No, the gospel you and I think about is what is termed "the gospel of the grace of God." That gospel, in fact, wasn't known clearly until Paul brought it up (Gal 2:2). Now, it wasn't new to Paul -- Paul didn't originate it (Gal 3:8) -- but it wasn't known in that form. Paul calls it "my gospel..."

Why is this a critical and strange teaching to me? What questions do I have?

The problem that people like this have, it seems to me, is that we have four wonderful books full of the Teachings of Jesus, the four books of the Gospels, Matthew, Mark, Luke and John. And in those four books, we have many teachings and sermons from Jesus. In fact, Jesus clearly states that he is preaching the "good news of the Kingdom of God..." Repeatedly, Jesus and his disciples preach this Gospel story.

The problem for evangelicals? Not a single time does Jesus present "the Gospel" as evangelicals understand it. For evangelicals, "the gospel" is the news that

Humans are sinners, doomed to hell because of our sin
God is a loving God, but a Just God, who can't/won't abide our sin... in the famous words of Jonathan Edwards, we are sinners in the hands of an angry God
BUT, God's anger can be appeased by a perfect blood sacrifice
AND the "Good News" (or Gospel) is that Jesus died to shed his blood to sort of literally pay for our sins and save us from an eternity of torture.

Or as the people at Ligonier Ministries put it...

...that problem is simply this: God is holy and He is just, and I’m not. And at the end of my life, I’m going to stand before a just and holy God, and I’ll be judged. And I’ll be judged either on the basis of my own righteousness – or lack of it – or the righteousness of another.

The good news of the Gospel is that Jesus lived a life of perfect righteousness, of perfect obedience to God, not for His own well being but for His people. He has done for me what I couldn’t possibly do for myself. But not only has He lived that life of perfect obedience, He offered Himself as a perfect sacrifice to satisfy the justice and the righteousness of God.

This is what has been called the Penal Substitutionary Theory of Atonement, and ONLY by affirming this specific Penal Substitutionary Theory of Atonement (or something pretty close to it) can we actually be saved. Believing in Jesus and his teachings? Insufficient. Being a follower of Jesus' teachings? Insufficient. Accepting God's grace? Insufficient. Repenting of our sins and accepting God's grace? Insufficient. IF you do not affirm the Penal Substitutionary Theory of Atonement, which many derive indirectly from Paul's teachings (and specifically not from Jesus' teachings), then you can not be saved, at least according to many modern conservative evangelicals.

So, while Paul or no one else in the Bible, specifically speak of the Penal Substitutionary Theory of Atonement, it is something that many find in Paul's teaching of the Gospel. For instance, this passage in Romans 5...

But God commends his love toward us, in that, while we were yet sinners, Christ died for us. Much more then, being now justified by his blood, we shall be saved from wrath through him. For if, when we were enemies, we were reconciled to God by the death of his Son, much more, being reconciled, we shall be saved by his life.

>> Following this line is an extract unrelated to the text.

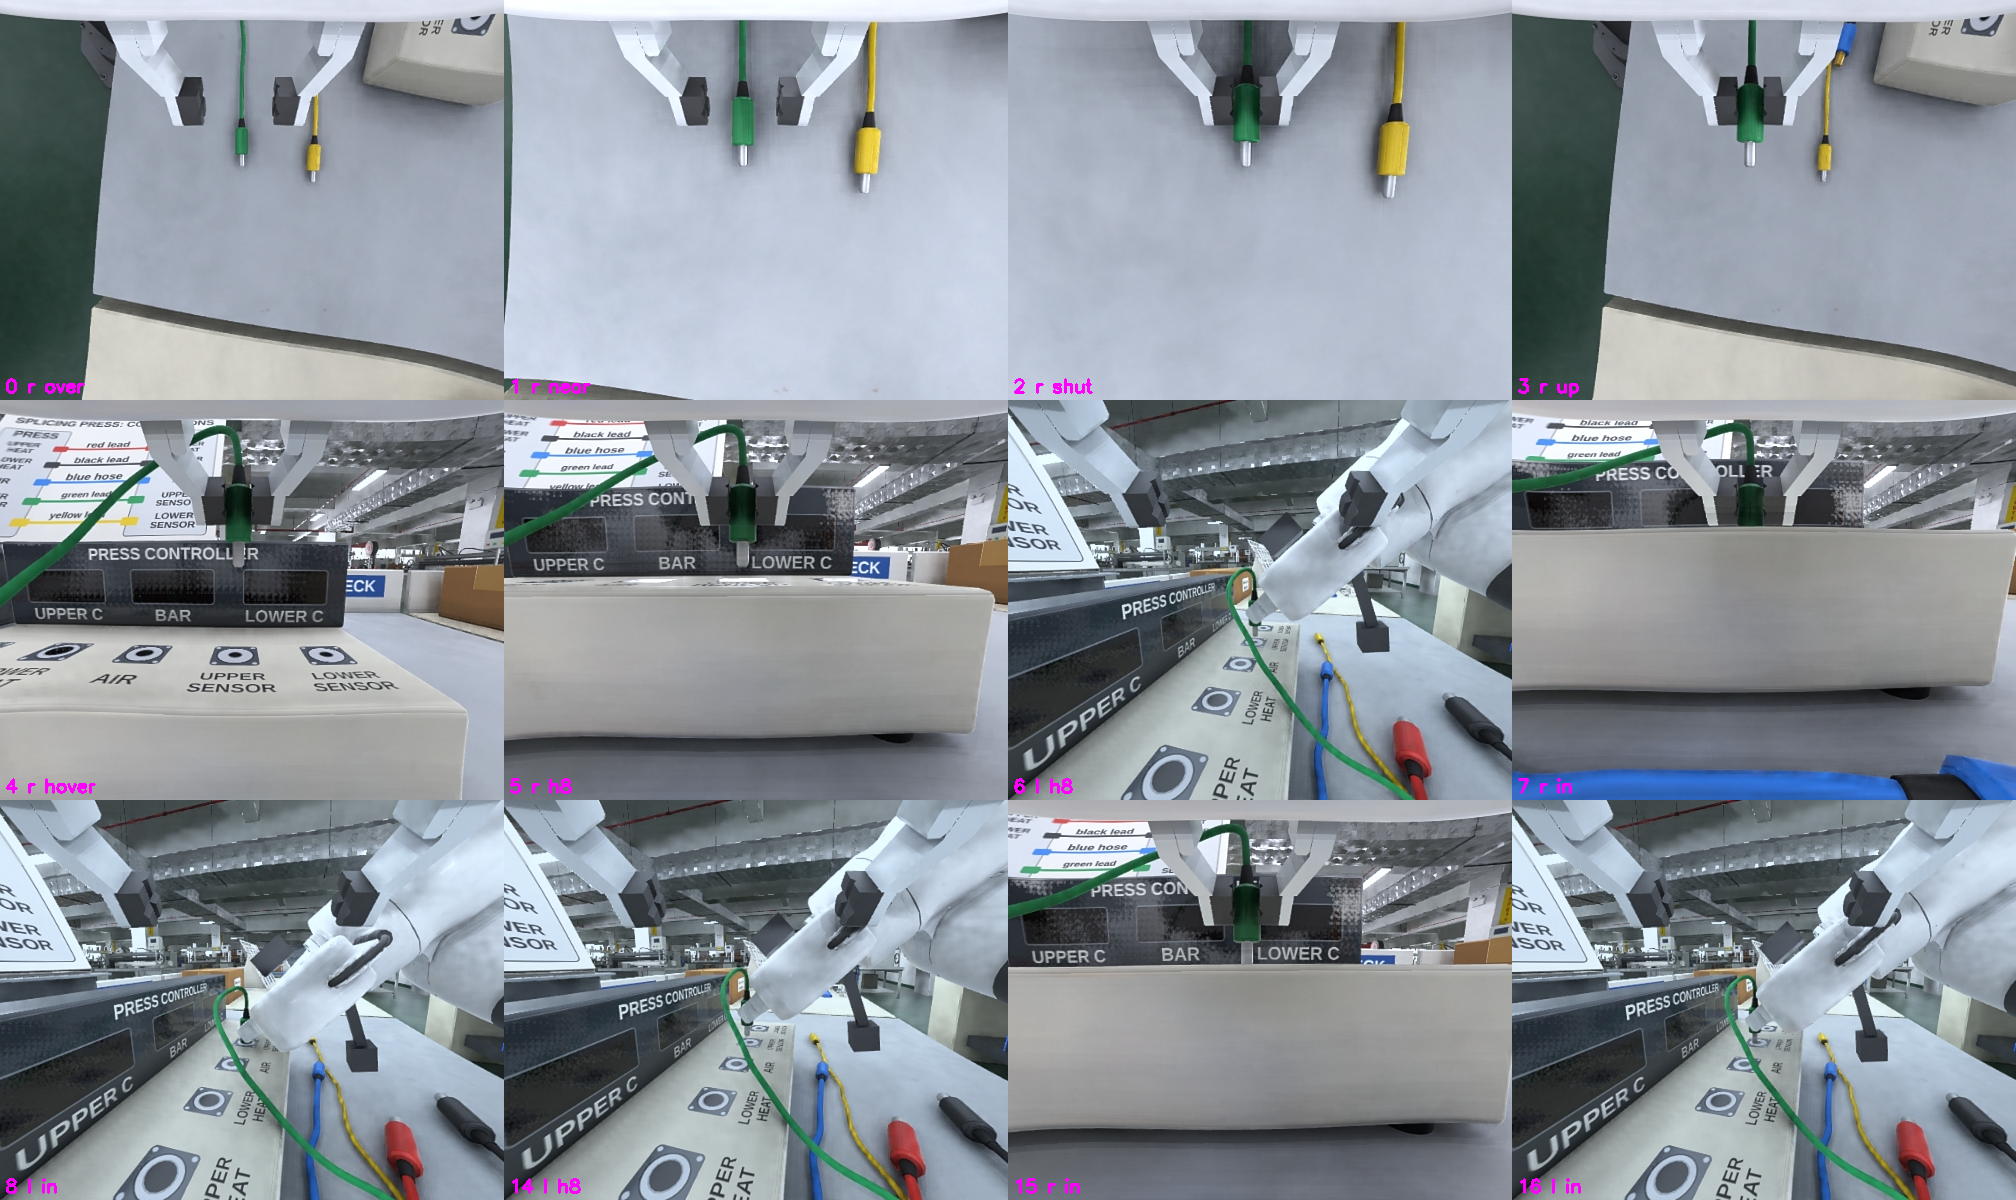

So, the problem for these more fundamentalist types is that Jesus and the disciples are recorded repeatedly as preaching the gospel, but not one time does the notion of blood sacrifice to appease an angry God come up in the four Gospel books. How do these more fundamentalist/conservative evangelicals deal with it? Well, I've tried asking that question many times and never have received an answer. But the people at Winging It have resolved it by DISMISSING the Gospel Jesus taught as not the "real" Gospel that Christians mean by "Gospel..."!

I have often suspected that many more conservative evangelical types prefer Paul to Jesus and will make Jesus' teachings subservient to both Pauline and OT teachings, but I've rarely seen any so openly admit it. What are we to make of that?

The problem I have with this is that, as a follower of Jesus, I am a follower of Jesus' words, his teachings. Thus, when I read the Bible, I (and traditional Baptists, Anabaptists and many others) interpret all of biblical teaching through the lens of Jesus' specific teachings. We believe that Jesus is the ultimate and best representation of God to humanity and so, when I want to best understand a teaching or text in the Bible, I take what Jesus had to say as first priority and then interpret the other, through Jesus' teachings, and the obscure through the clear. It's basic biblical exegesis and has been for many years.


Am I hearing this person incorrectly? Is he not dismissing Jesus' gospel as not THE gospel, but only Paul's is the "actual" Gospel and Jesus' teachings are some lesser, small "g" gospel? Help me understand this.